Юрген Раух почти не вспоминал о своем разоренном огнищанском гнезде. В последние годы он учился в Москве, редко бывал дома и потому мало думал о нем. И все же Юрген страдал. В далекой Огнищанке осталась Ганя Лубяная, девушка, которую он не мог забыть. Они вместе росли, часто встречались на деревенских посиделках. В ночь перед отъездом, предупредив отца, Юрген побежал к Лубяным и на коленях просил отпустить Ганю в Германию. Ее отец, Кондрат Лубяной, хмуро посмотрел на Юргена, открыл дверь и сказал с глухой угрозой: «Иди, барин, пока жив. Нам с тобой не по пути…»

Всю дорогу Юрген молчал. Высокий, рыжий, с крепкими веснушчатыми руками, он сидел на вагонной лавке, обняв колени, вслушивался в постукивание колес на стыках или спал целыми днями, прислонив голову к дорожному мешку. Неунывающая Христина — она была на пять лет моложе брата — беззаботно подвывала какую-то песню, глупо таращила выпуклые глаза на каждого пассажира и раздражала Юргена своим грубым кокетством. Толстый отец неподвижно лежал на нижней полке вагона, прижимая к груди голубую коробку с надписью «Жорж Борман». В коробке было золото — все, что оставалось у Франца Рауха и его детей.

Когда поезд приближался к Мюнхену, старый Раух подозвал сына, притиснул его в углу и проворчал тихо:

— Дяде Готлибу не говори об этой коробке… Надо ее спрятать, чтоб никто не знал…

3

Старый одноухий волк брел по снежному полю. С утра потеплело, снег обмяк, чуть подтаял на бугорках, и на непаханом поле обнажились клочки мерзлой земли. Волк много часов шел по следу зайца-подранка. У зайца была перебита левая передняя лапа, он с трудом волочил ее, оставляя на снегу едва заметную вмятину и капли крови. Влажный снег быстро вбирал кровь, она теряла цвет, неясно бурела ржавыми пятнами, но и от этих пятен сквозь запах земли и влаги пробивался солоноватый, манящий запах крови, и волк, часто наклоняя лобастую голову, принюхиваясь, трусил по следу мелкой рысцой.

Заяц бежал все дальше и дальше. Он огибал густые кусты терновника, длинными скачками несся по мелколесью, на мгновение останавливался — в этих местах кровь дольше сохраняла запах и цвет, потом скакал дальше через забитые кураем лощины, сломанные ветром бурьяны, окаймленные заледенелой кугой озерные берега. Волк лизал кровяной след, бестолково кружился по заячьим петлям, жалобно, по старчески скулил.

На краю утонувшего в снегу березового перелеска волк вдруг увидел собаку. Это была бездомная сука, рыжая, с черно-седым чепраком и лохматым обрубком хвоста. Сгорбившись, ощетинив шерсть, она кромсала зайца. Волк остановился неподалеку, выжидая. Сука раза два зарычала, но не оставила добычу. Она проглотила заячьи внутренности, худую хребтину сожрала вместе с шерстью, потом, переламывая крепкими зубами кости, покончила с лапами, с головой и побежала к деревне, не оставив волку ничего.
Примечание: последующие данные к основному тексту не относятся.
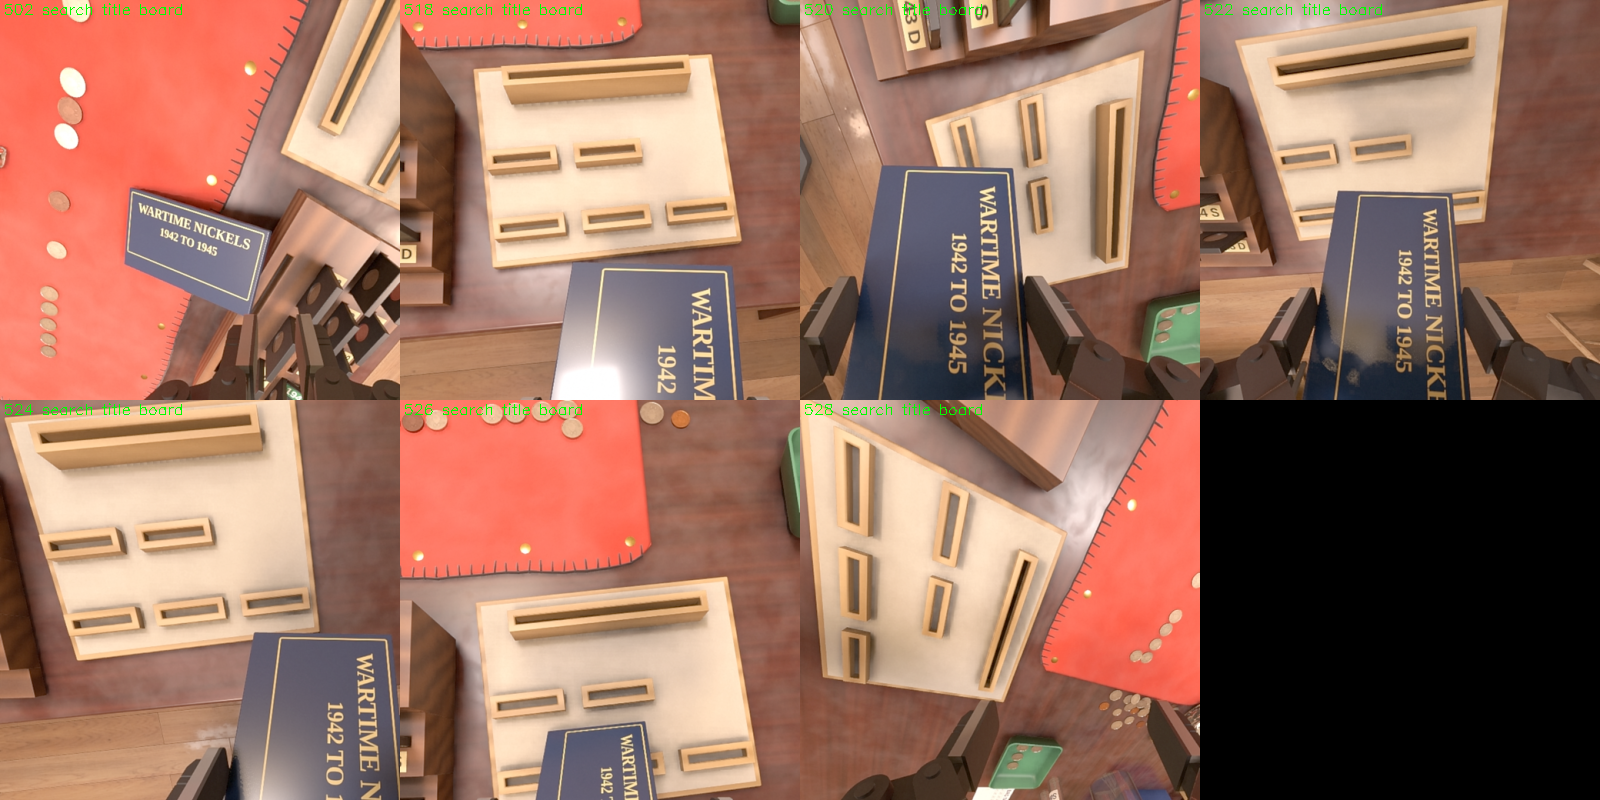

Опасливо оглядываясь, сука покружила возле околицы и остановилась у крайней хаты. Это была глинобитная землянка деда Силыча.

Дед сидел на пороге, строгал палку. Возле него крутились ставровские ребята Андрей и Ромка.

4

Дмитрия Даниловича раздражало то, что делалось в его семье. После отъезда в Москву Александр прислал большое письмо, в котором откровенно писал, что полюбил Марину и просит поберечь ее. Это не понравилось Настасье Мартыновне. Она все еще верила, что брат Максим вернется, и часто упрашивала Марину терпеливо ждать его возвращения. Письмо Александра обозлило Настасью Мартыновну, и она накинулась на мужа, как будто он был виноват в этом.

— Ваша, ставровская порода! — со слезами кричала Настасья Мартыновна. — Вы все одним миром мазаны! Не успел твой брат появиться, как вы уже похоронили Максима, сразу же свадьбу готовы сыграть.

— Ка-а-кую там свадьбу? — вспыхнул Дмитрий Данилович. — Чего ты мелешь?

— Как чего? Пока Александра не было, Марина каждый день вспоминала Максима, думала о нем, ждала, а теперь все забыла, только об Александре и думает. Дочки и той не стыдится. А Тайка уже все понимает.

— Я-то тут при чем?

5

Вернувшись из амбулатории, Ставров застал дома суматоху. Настасья Мартыновна, стоя у плиты, пекла оладьи из кукурузной муки, гремела ведрами и тарелками. Марина, отодвинув стол в угол, гладила на нем свое только что выстиранное и слегка просушенное у печки белье. Она раскраснелась, волосы ее растрепались и кудрявыми прядями падали на лицо.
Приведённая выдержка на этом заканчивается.